The same is increasingly true of smaller operators, such as Bea’s of Bloomsbury in London, which sells artisan cakes and pastries as well as teas and coffees at its bakery café in Theobald’s Road. The business has a very strong environmental policy, sourcing locally as much as is feasible, and only sourcing from suppliers that use sea or road freight. Managing director, founder and head pastry chef Bea Vo says customers are becoming increasingly picky about the details, questioning whether milk used in products is organic. "A lot of people are asking about that now," she says. "My biggest concern is that all the dairy products are locally sourced from the UK."

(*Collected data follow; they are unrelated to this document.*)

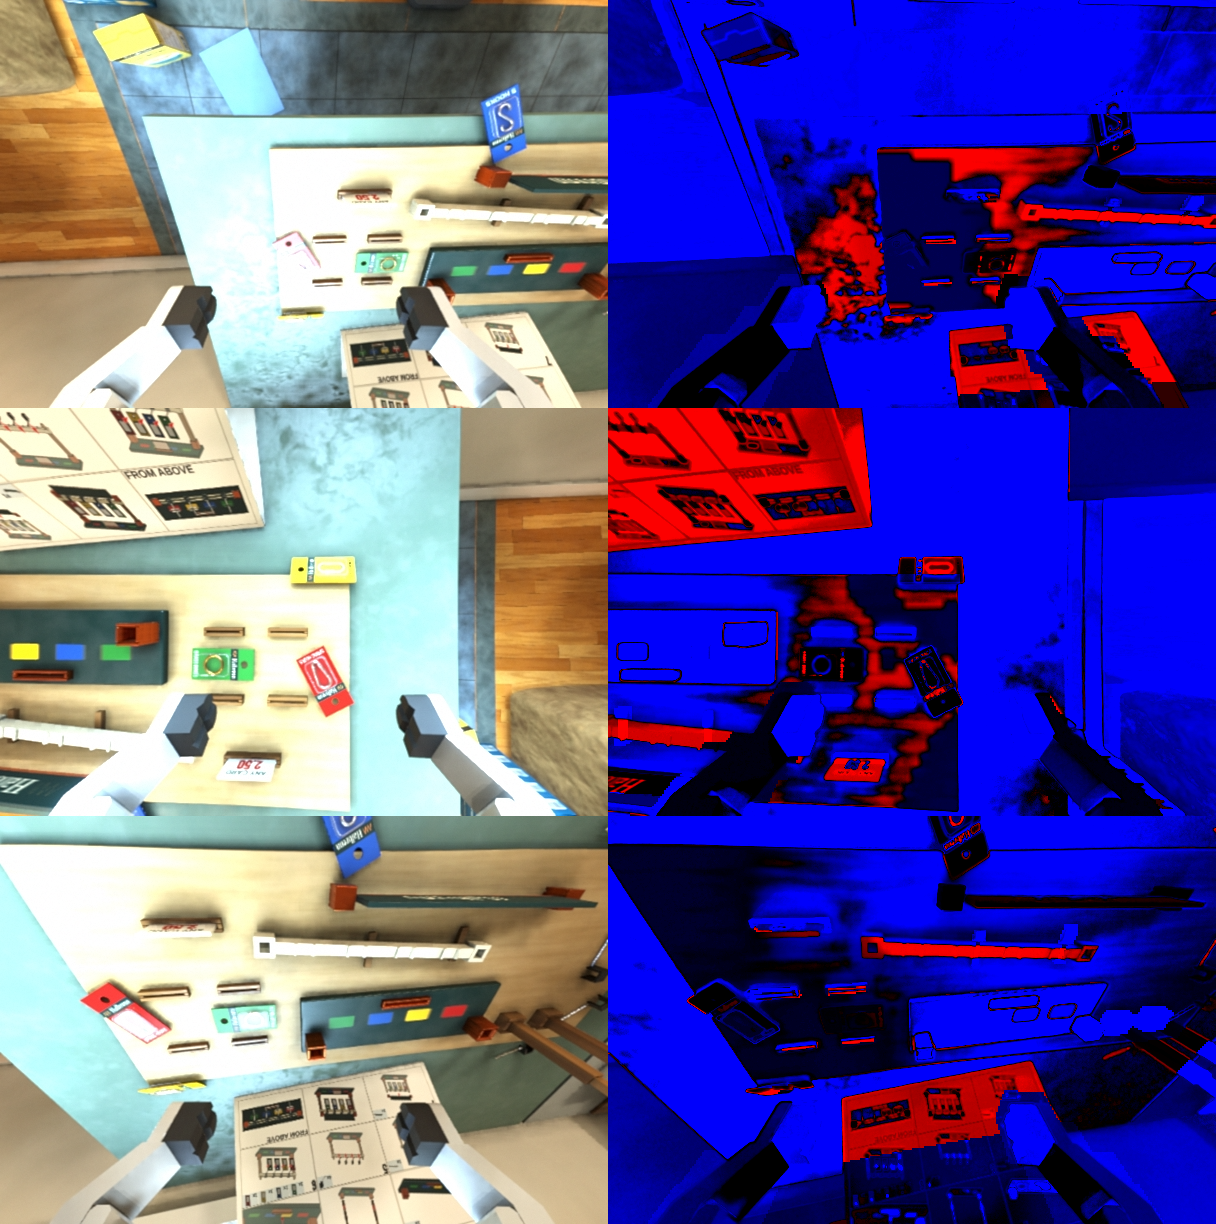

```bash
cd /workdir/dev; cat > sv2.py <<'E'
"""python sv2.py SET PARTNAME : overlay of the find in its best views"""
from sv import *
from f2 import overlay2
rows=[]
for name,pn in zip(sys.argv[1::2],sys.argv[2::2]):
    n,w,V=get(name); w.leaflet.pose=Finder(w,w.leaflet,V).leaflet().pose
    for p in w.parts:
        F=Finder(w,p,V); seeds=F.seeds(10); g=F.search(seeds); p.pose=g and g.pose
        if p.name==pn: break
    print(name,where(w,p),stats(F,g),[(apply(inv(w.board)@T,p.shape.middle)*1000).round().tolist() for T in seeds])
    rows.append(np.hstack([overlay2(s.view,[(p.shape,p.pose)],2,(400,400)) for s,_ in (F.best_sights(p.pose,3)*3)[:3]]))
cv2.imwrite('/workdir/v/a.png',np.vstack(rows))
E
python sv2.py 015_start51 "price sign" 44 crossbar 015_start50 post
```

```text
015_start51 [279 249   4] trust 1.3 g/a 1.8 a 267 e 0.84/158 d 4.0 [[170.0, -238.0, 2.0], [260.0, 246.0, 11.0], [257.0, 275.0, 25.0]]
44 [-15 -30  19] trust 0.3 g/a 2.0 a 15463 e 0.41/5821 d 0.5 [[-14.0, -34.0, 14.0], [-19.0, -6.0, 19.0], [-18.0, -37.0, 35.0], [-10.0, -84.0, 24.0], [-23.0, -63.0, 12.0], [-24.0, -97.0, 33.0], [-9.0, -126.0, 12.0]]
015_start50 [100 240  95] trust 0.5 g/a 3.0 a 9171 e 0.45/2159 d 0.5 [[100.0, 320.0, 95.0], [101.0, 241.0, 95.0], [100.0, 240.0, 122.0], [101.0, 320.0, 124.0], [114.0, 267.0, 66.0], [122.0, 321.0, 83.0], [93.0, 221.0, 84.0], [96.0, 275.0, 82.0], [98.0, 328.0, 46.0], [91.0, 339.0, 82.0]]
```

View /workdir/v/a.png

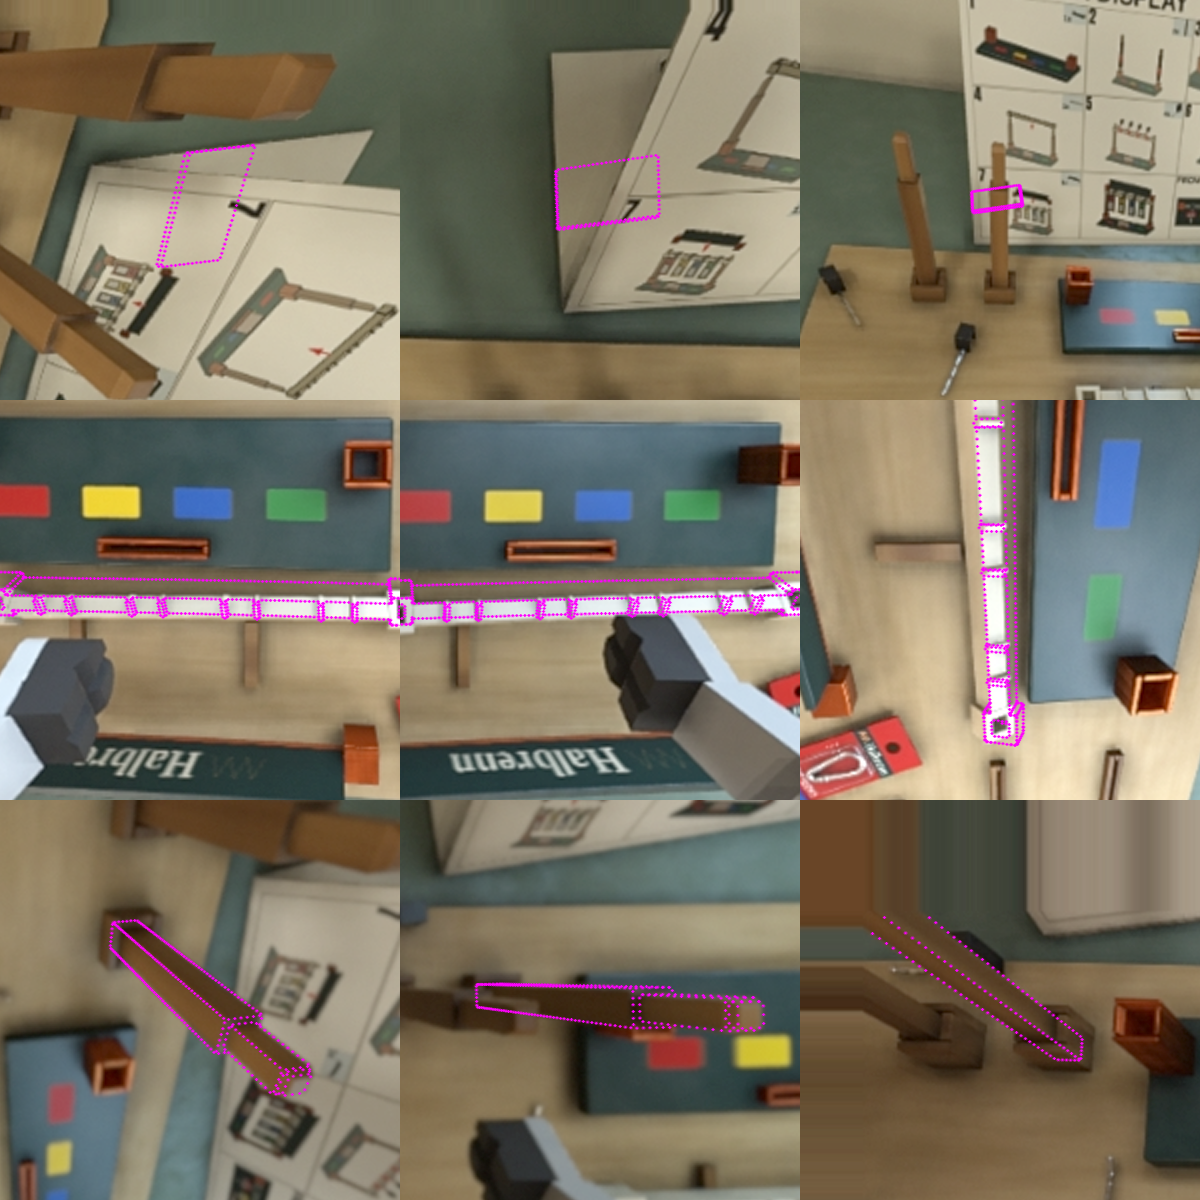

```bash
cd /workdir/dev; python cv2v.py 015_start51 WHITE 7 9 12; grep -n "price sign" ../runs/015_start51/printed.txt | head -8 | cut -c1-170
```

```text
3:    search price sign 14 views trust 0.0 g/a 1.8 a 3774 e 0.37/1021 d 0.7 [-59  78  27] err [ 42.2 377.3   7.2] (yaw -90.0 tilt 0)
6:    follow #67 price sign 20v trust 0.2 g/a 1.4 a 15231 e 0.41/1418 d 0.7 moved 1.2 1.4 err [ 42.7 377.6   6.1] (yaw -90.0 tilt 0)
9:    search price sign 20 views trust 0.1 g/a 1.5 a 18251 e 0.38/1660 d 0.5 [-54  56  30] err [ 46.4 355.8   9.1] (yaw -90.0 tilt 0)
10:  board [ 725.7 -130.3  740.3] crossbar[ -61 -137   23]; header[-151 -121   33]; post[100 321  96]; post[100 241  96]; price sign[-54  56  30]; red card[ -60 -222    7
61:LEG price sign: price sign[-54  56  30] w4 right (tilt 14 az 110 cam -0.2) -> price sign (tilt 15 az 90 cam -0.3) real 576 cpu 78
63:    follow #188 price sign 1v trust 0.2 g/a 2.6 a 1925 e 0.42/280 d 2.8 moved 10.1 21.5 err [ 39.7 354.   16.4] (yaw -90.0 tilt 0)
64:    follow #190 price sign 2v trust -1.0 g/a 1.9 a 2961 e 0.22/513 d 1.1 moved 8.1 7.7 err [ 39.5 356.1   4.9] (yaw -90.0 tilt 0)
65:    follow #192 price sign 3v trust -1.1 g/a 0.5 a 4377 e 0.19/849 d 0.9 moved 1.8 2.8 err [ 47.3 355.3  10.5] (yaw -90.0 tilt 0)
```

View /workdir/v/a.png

This is highlighted in the company philosophy, which features prominently on its website, and states a desire to make a difference in the world. However, Vo says, it isn’t always easy keeping track of whether products are of local origin, which is why her dairy produce is supplied by Allan Reeder, a family-run dairy goods firm, which specialises in supplying the restaurant, hotel, bakery and catering trade within the M25 area. The milk used is mostly organic, although she explains they use organic milk in their bakery products, but not in their drinks as she finds it doesn’t foam up properly.
So, with this increasing interest in producing certified organic produce, does this signal a trend for organic milk? From July 1 this year, Arla Foods increased the payment to its organic co-operative members in Denmark and Sweden, in order to attract more organic producers. Arla is currently the world’s largest producer of organic milk and is intent on sourcing more. "We believe that interest in organic production will continue to grow both in Denmark and Sweden and abroad," explains CEO Peder Tuborgh.
Other businesses, such as Bettys Café Tea Rooms, which offers bakery treats across six locations in Yorkshire, serving an array of teas and coffees selected by its sister company, Taylors of Harrogate, alongside milkshakes and ice cream, says that while it offers organic, this doesn’t yet feature highly across its standard product range.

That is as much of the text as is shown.